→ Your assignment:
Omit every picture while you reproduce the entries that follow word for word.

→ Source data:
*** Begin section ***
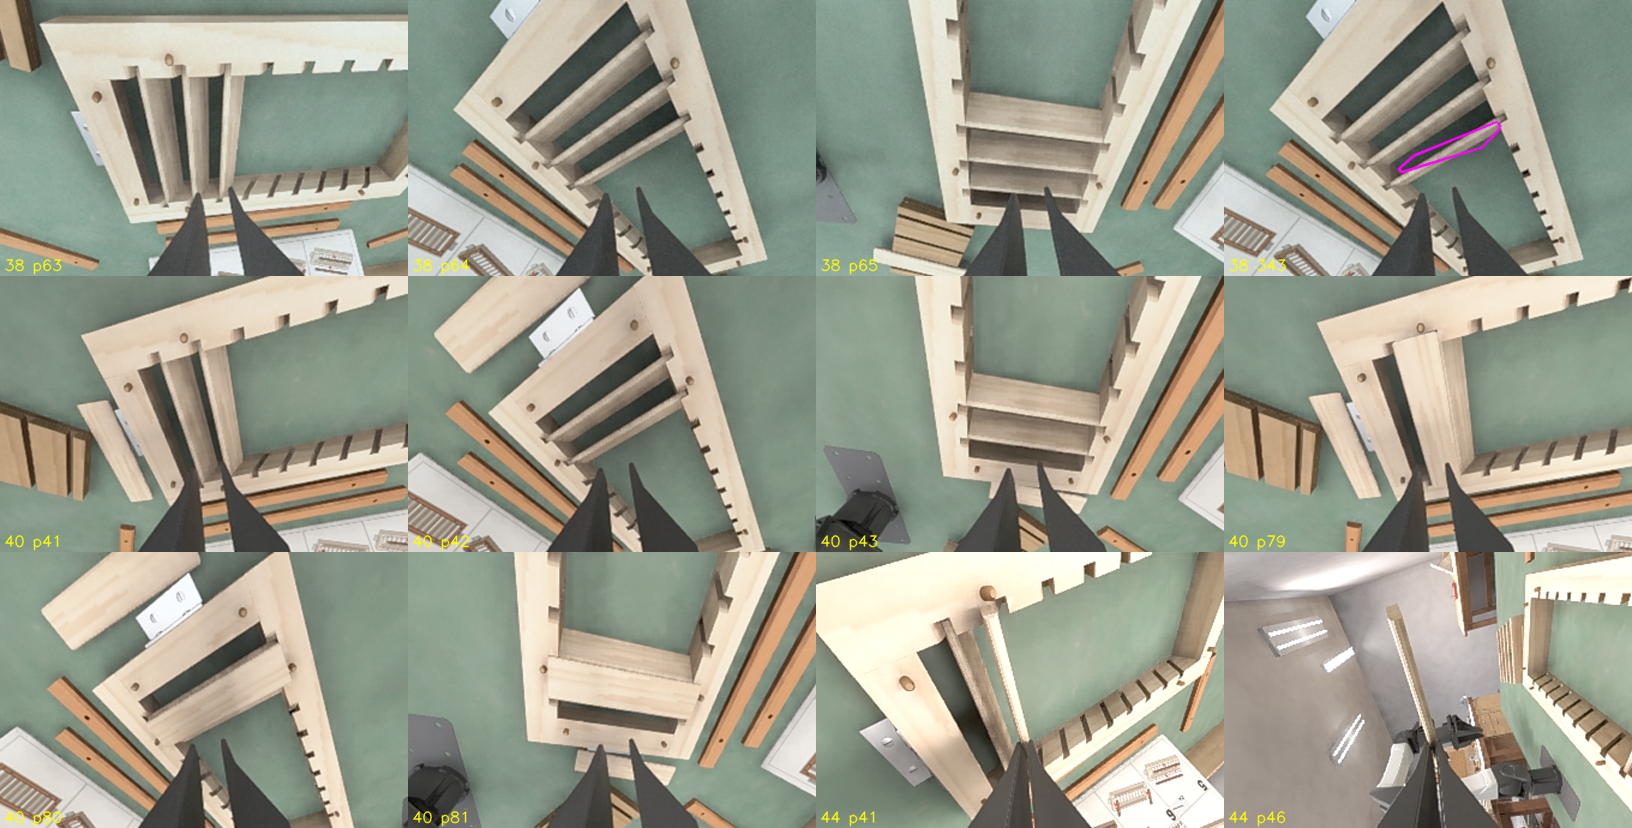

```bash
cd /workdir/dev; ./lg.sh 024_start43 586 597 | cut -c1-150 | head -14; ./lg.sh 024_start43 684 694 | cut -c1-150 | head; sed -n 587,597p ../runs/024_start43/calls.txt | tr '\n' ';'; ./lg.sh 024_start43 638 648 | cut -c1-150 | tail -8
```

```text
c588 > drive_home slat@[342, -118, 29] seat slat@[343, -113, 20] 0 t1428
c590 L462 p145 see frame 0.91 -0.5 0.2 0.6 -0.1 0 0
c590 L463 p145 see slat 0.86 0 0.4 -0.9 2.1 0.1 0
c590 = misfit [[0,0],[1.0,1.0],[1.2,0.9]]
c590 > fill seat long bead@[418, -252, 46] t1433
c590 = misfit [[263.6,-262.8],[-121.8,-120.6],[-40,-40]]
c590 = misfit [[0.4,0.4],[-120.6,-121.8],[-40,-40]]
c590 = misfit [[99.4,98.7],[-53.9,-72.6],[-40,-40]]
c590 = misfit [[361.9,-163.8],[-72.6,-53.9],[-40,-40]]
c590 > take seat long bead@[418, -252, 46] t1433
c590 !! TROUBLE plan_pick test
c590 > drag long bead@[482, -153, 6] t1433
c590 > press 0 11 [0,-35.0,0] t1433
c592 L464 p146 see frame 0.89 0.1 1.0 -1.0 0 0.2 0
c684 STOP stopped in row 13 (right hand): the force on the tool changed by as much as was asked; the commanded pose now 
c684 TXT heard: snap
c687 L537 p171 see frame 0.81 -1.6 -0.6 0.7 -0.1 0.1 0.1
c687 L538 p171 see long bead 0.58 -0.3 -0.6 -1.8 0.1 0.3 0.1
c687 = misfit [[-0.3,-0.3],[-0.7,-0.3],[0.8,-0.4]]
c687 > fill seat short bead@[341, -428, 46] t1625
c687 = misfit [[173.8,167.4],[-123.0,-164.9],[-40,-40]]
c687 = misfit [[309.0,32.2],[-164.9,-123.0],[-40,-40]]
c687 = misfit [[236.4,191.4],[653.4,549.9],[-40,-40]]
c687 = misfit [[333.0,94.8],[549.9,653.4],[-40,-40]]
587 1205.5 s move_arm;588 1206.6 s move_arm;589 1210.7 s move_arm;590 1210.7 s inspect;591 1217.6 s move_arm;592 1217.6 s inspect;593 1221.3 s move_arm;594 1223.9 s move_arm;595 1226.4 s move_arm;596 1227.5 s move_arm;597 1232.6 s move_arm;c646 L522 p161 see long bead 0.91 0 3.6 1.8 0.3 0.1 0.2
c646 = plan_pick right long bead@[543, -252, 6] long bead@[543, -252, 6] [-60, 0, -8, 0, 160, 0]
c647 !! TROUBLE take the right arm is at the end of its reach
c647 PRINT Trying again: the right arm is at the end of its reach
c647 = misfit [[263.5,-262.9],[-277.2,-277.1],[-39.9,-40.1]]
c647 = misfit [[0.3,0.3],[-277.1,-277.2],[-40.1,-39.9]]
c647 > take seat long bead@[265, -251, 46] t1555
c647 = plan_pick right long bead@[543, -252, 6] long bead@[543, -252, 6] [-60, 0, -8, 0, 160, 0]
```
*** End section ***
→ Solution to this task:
```bash
cd /workdir/dev; ./lg.sh 024_start43 586 597 | cut -c1-150 | head -14; ./lg.sh 024_start43 684 694 | cut -c1-150 | head; sed -n 587,597p ../runs/024_start43/calls.txt | tr '\n' ';'; ./lg.sh 024_start43 638 648 | cut -c1-150 | tail -8
```

```text
c588 > drive_home slat@[342, -118, 29] seat slat@[343, -113, 20] 0 t1428
c590 L462 p145 see frame 0.91 -0.5 0.2 0.6 -0.1 0 0
c590 L463 p145 see slat 0.86 0 0.4 -0.9 2.1 0.1 0
c590 = misfit [[0,0],[1.0,1.0],[1.2,0.9]]
c590 > fill seat long bead@[418, -252, 46] t1433
c590 = misfit [[263.6,-262.8],[-121.8,-120.6],[-40,-40]]
c590 = misfit [[0.4,0.4],[-120.6,-121.8],[-40,-40]]
c590 = misfit [[99.4,98.7],[-53.9,-72.6],[-40,-40]]
c590 = misfit [[361.9,-163.8],[-72.6,-53.9],[-40,-40]]
c590 > take seat long bead@[418, -252, 46] t1433
c590 !! TROUBLE plan_pick test
c590 > drag long bead@[482, -153, 6] t1433
c590 > press 0 11 [0,-35.0,0] t1433
c592 L464 p146 see frame 0.89 0.1 1.0 -1.0 0 0.2 0
c684 STOP stopped in row 13 (right hand): the force on the tool changed by as much as was asked; the commanded pose now 
c684 TXT heard: snap
c687 L537 p171 see frame 0.81 -1.6 -0.6 0.7 -0.1 0.1 0.1
c687 L538 p171 see long bead 0.58 -0.3 -0.6 -1.8 0.1 0.3 0.1
c687 = misfit [[-0.3,-0.3],[-0.7,-0.3],[0.8,-0.4]]
c687 > fill seat short bead@[341, -428, 46] t1625
c687 = misfit [[173.8,167.4],[-123.0,-164.9],[-40,-40]]
c687 = misfit [[309.0,32.2],[-164.9,-123.0],[-40,-40]]
c687 = misfit [[236.4,191.4],[653.4,549.9],[-40,-40]]
c687 = misfit [[333.0,94.8],[549.9,653.4],[-40,-40]]
587 1205.5 s move_arm;588 1206.6 s move_arm;589 1210.7 s move_arm;590 1210.7 s inspect;591 1217.6 s move_arm;592 1217.6 s inspect;593 1221.3 s move_arm;594 1223.9 s move_arm;595 1226.4 s move_arm;596 1227.5 s move_arm;597 1232.6 s move_arm;c646 L522 p161 see long bead 0.91 0 3.6 1.8 0.3 0.1 0.2
c646 = plan_pick right long bead@[543, -252, 6] long bead@[543, -252, 6] [-60, 0, -8, 0, 160, 0]
c647 !! TROUBLE take the right arm is at the end of its reach
c647 PRINT Trying again: the right arm is at the end of its reach
c647 = misfit [[263.5,-262.9],[-277.2,-277.1],[-39.9,-40.1]]
c647 = misfit [[0.3,0.3],[-277.1,-277.2],[-40.1,-39.9]]
c647 > take seat long bead@[265, -251, 46] t1555
c647 = plan_pick right long bead@[543, -252, 6] long bead@[543, -252, 6] [-60, 0, -8, 0, 160, 0]
```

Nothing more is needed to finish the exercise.